PostPosted: Wed Sep 28, 2011 1:53 am    Post subject: Reply with quote

Yup, you are correct. Your lack of a 4-year degree will be problematic for you.

In a larger and larger part of Asia the 4-year degree is rapidly becoming the minimum requirement for the work visa / work permits. Your associate degree has virtually no meaning or usefulness out here (as far as the paperwork goes).

Without a degree the chances of legal work do exist but are becoming fewer and farther between (especially in East / SE Asia). It also leaves you competing for jobs with those who do have a degree leaving you at the bottom of the food chain so to speak and usually in the same category as the rest of the backpacking crowd.

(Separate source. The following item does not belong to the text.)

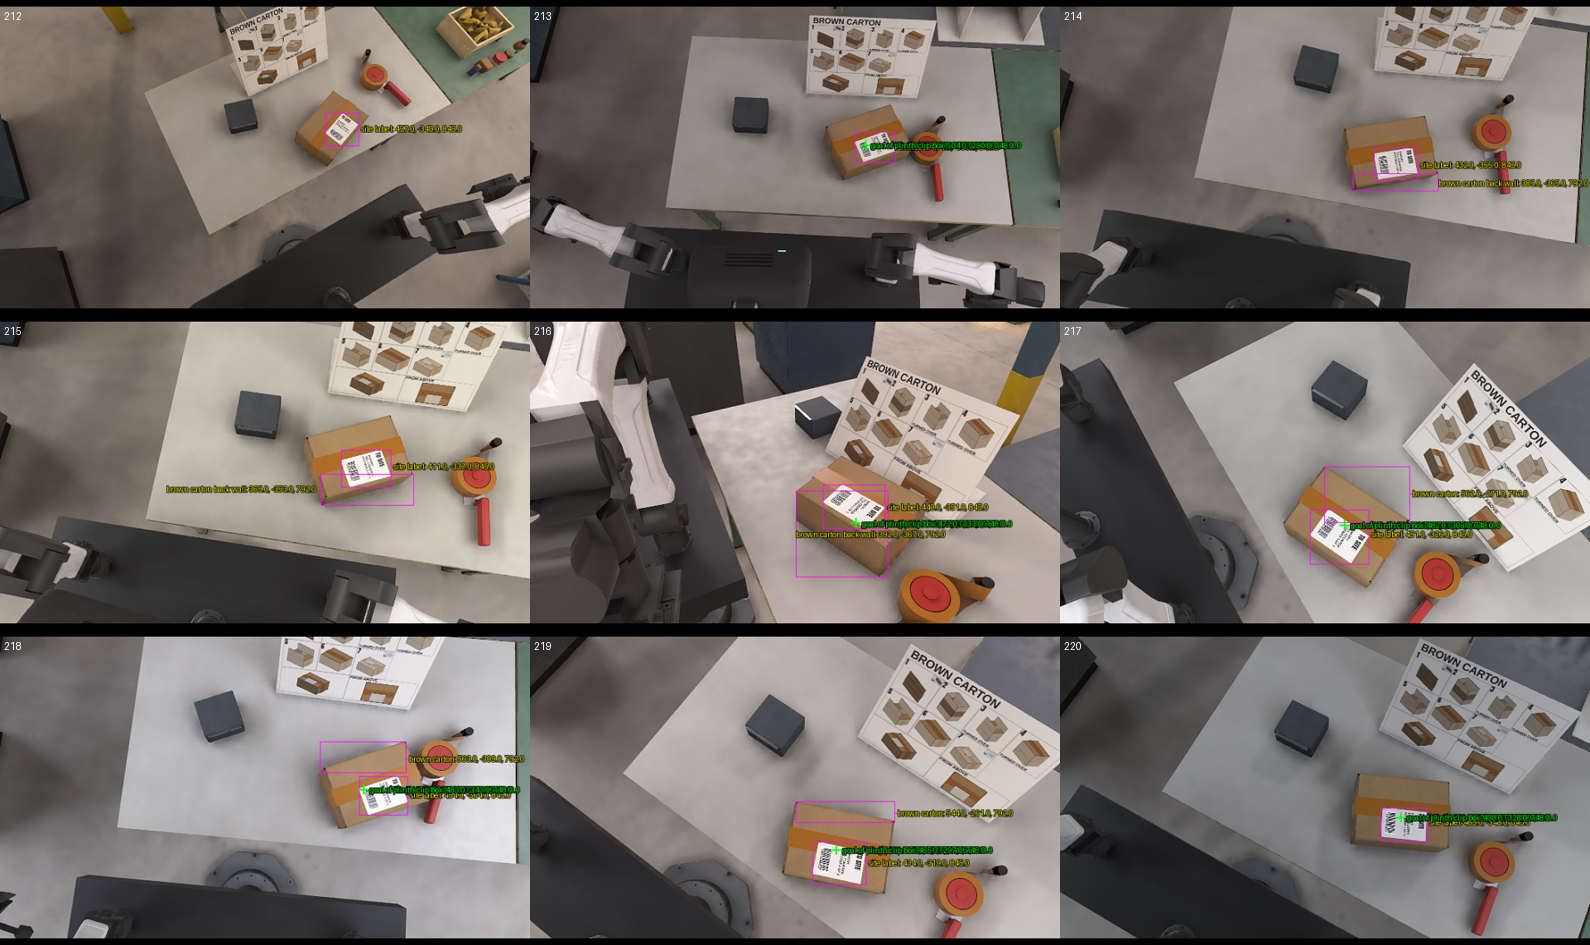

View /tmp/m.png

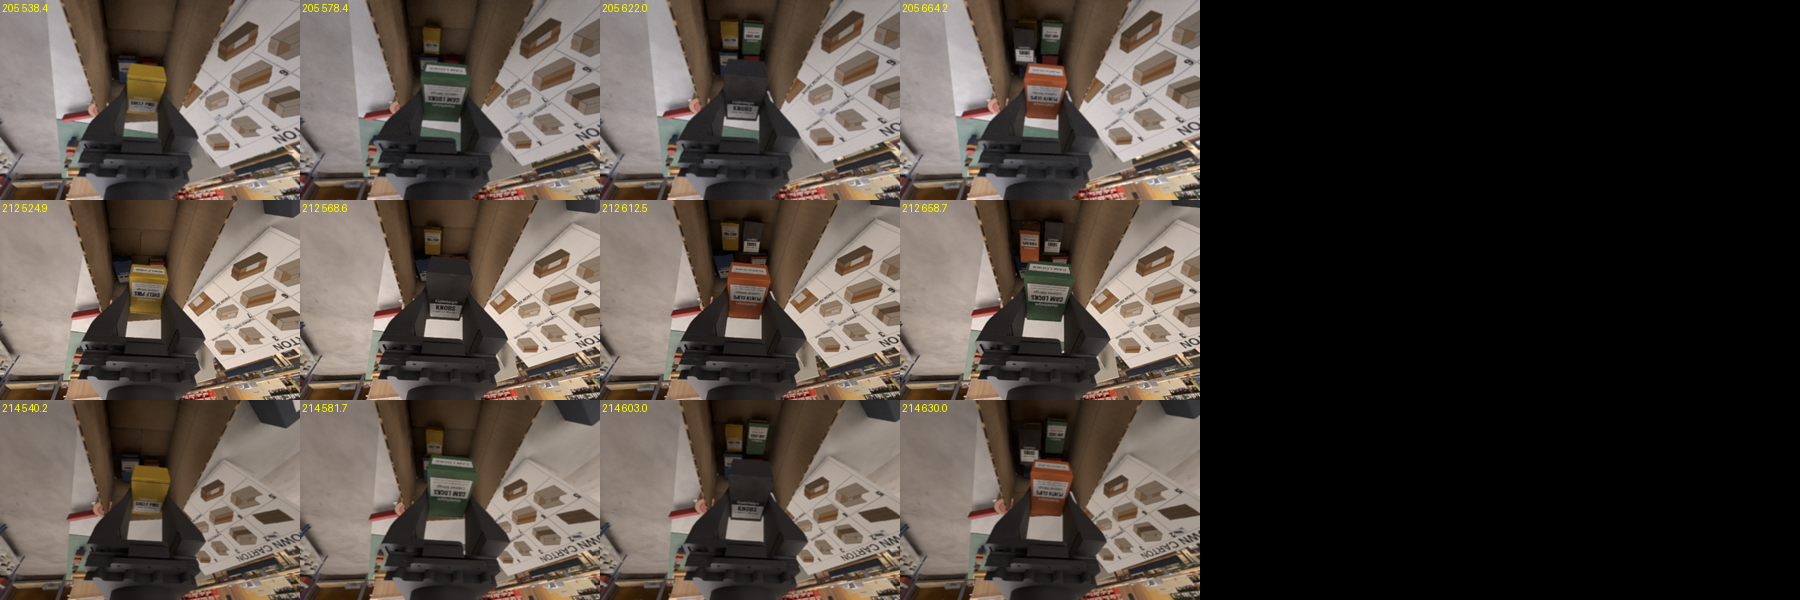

It certainly won't get you a job teaching English but your status as a flight instructor (I'm assuming private pilot, single engine, VFR) may get you a job in some places in SE Asia (it will be hard to stay current and legal because of paperwork issues - but not necessarily impossible).

Bottom line:
You CAN find legal work in some countries as an English teacher without your degree.
You won't make decent money.
- $500/mo is common for those with no degree or TEFL/TESOL cert. in those countries where you can find legal work. You can always work for free in the jungles of Indonesia.

Spend a year or so to finish your degree and the picture changes a LOT.
With a degree and a TEFL you can find jobs (in Asia, in EFL) that will let you save (or pay down debt) at the rate of US$12,000 per year.

Without the degree you can find jobs (in Asia, in EFL) that let you save nothing and earn about $6000 per year.

.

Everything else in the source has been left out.